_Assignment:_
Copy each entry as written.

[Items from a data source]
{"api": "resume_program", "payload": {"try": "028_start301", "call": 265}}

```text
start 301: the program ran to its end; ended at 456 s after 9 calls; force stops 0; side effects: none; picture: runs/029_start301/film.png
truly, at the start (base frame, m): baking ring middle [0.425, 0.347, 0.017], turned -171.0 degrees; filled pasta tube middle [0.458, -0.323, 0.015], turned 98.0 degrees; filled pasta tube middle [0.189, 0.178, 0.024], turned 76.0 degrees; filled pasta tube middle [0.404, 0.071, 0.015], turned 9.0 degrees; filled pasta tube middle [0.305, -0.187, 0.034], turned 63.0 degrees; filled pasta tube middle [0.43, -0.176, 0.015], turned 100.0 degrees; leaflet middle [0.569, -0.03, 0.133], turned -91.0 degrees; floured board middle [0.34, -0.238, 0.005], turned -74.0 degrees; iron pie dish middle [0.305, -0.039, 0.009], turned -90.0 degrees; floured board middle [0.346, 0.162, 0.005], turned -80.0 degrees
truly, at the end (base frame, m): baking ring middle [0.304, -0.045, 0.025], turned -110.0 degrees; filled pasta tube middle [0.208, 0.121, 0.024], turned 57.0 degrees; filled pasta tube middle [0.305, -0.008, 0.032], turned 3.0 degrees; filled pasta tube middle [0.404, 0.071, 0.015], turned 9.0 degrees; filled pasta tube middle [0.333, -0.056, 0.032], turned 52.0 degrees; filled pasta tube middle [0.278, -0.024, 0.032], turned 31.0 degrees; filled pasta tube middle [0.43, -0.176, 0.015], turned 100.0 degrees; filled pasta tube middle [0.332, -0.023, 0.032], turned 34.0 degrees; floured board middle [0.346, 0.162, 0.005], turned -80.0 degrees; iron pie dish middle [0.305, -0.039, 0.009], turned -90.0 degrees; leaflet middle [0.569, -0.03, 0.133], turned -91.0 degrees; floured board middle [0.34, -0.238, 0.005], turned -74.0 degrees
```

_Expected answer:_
{"api": "resume_program", "payload": {"try": "028_start301", "call": 265}}

```text
start 301: the program ran to its end; ended at 456 s after 9 calls; force stops 0; side effects: none; picture: runs/029_start301/film.png
truly, at the start (base frame, m): baking ring middle [0.425, 0.347, 0.017], turned -171.0 degrees; filled pasta tube middle [0.458, -0.323, 0.015], turned 98.0 degrees; filled pasta tube middle [0.189, 0.178, 0.024], turned 76.0 degrees; filled pasta tube middle [0.404, 0.071, 0.015], turned 9.0 degrees; filled pasta tube middle [0.305, -0.187, 0.034], turned 63.0 degrees; filled pasta tube middle [0.43, -0.176, 0.015], turned 100.0 degrees; leaflet middle [0.569, -0.03, 0.133], turned -91.0 degrees; floured board middle [0.34, -0.238, 0.005], turned -74.0 degrees; iron pie dish middle [0.305, -0.039, 0.009], turned -90.0 degrees; floured board middle [0.346, 0.162, 0.005], turned -80.0 degrees
truly, at the end (base frame, m): baking ring middle [0.304, -0.045, 0.025], turned -110.0 degrees; filled pasta tube middle [0.208, 0.121, 0.024], turned 57.0 degrees; filled pasta tube middle [0.305, -0.008, 0.032], turned 3.0 degrees; filled pasta tube middle [0.404, 0.071, 0.015], turned 9.0 degrees; filled pasta tube middle [0.333, -0.056, 0.032], turned 52.0 degrees; filled pasta tube middle [0.278, -0.024, 0.032], turned 31.0 degrees; filled pasta tube middle [0.43, -0.176, 0.015], turned 100.0 degrees; filled pasta tube middle [0.332, -0.023, 0.032], turned 34.0 degrees; floured board middle [0.346, 0.162, 0.005], turned -80.0 degrees; iron pie dish middle [0.305, -0.039, 0.009], turned -90.0 degrees; leaflet middle [0.569, -0.03, 0.133], turned -91.0 degrees; floured board middle [0.34, -0.238, 0.005], turned -74.0 degrees
```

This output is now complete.